Il n’y a pas une seule réponse, ou un seul modèle : il y en a plusieurs, souvent dictés par les particularités d’une discipline, mais toujours avec la flexibilité nécessaire pour s’adapter au patient et à sa famille. Les parties prenantes dans la transition sont multiples : les équipes médico-infirmières pédiatriques, avec leur souhait de pouvoir accompagner l’enfant devenu adolescent puis adulte, vers sa maturité ; les parents, pour lesquels l’adolescence de leur(s) enfant(s) est toujours un défi, mais encore plus compliqué lorsque l’adolescent a une maladie chronique ; et en dernier lieu, l’équipe médico-infirmière de l’adulte, qui doit reprendre l’adolescent ou le jeune adulte avec le bagage de sa maladie et de ses complications, ses vécus, et ses espoirs pour une vie adulte normale et productive. La difficulté peut être d’autant plus marquée si la transition touche non seulement un enfant suivi par un pédiatre vers un interniste-généraliste, mais surtout si la transition implique des pathologies rares suivies par un pédiatre spécialiste qui devra trouver un interlocuteur spécifique pour le suivi à l’âge adulte. On comprend l’importance des équipes de transition.
«… Le problème de la transition n’est d’ailleurs pas l’apanage de l’adolescence mais bel et bien un problème en général …»

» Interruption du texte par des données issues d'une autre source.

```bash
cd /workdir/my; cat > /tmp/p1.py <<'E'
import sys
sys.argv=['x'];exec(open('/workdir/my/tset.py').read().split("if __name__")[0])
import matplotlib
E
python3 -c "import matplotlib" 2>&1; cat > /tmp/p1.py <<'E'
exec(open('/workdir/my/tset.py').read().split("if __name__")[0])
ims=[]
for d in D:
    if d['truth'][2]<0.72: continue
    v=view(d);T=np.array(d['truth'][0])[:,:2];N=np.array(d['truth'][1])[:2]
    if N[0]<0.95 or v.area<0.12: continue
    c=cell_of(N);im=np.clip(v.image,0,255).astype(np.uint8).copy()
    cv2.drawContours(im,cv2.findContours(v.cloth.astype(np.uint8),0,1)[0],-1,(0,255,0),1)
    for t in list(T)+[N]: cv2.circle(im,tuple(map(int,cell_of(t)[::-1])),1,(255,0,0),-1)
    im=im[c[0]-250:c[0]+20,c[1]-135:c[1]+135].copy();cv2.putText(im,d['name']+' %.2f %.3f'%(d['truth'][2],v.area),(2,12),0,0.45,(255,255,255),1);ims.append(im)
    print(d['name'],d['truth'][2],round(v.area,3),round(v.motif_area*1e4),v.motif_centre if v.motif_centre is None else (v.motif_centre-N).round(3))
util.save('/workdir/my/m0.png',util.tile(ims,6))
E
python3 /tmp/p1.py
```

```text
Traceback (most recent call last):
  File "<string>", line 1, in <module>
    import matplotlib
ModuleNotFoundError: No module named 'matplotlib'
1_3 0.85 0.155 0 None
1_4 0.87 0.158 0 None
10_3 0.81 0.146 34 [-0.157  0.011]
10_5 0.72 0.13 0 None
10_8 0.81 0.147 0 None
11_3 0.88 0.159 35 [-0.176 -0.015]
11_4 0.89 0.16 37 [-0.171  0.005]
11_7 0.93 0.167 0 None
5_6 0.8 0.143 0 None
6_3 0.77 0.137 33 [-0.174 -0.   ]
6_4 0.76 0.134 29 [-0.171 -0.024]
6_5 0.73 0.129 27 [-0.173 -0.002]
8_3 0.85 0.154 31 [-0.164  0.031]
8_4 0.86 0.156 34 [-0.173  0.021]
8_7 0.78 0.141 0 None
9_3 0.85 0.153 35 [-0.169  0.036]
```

Ce numéro de la Revue Médicale Suisse a pour but d’illustrer cette problématique et de proposer des modèles qui peuvent être une source d’inspiration. Il faut souligner que, même avec les modèles proposés, il subsiste bon nombre de difficultés : il n’y a que peu de données basées sur l’évidence, il s’agit de projets en cours dont les preuves scientifiques prendront encore du temps avant de les faire considérer comme des recommandations solides. Toutefois, ces modèles doivent être testés et défiés. Le problème de la transition n’est d’ailleurs pas l’apanage de l’adolescence mais bel et bien un problème en général pour tous nos patients. La transition du pré au posthospitalier est par exemple un sujet très attentivement étudié dans la médecine adulte. Ces moments de vulnérabilité accrue sont particulièrement riches pour permettre des investigations, des programmes de recherche et d’interventions. Seule certitude : il y a place pour nous améliorer ensemble sur ce thème de la transition. Nous avons donc porté une attention particulière aux besoins légitimes de nos collègues de la médecine adulte et leur avons demandé de s’impliquer dans la rédaction de ces articles ; nous les remercions de l’enthousiasme avec lequel ils ont accepté. Si toute transition pose un risque, il faut aussi y relever l’opportunité d’ouvrir un nouveau chapitre avec de nouveaux horizons et des nouvelles motivations.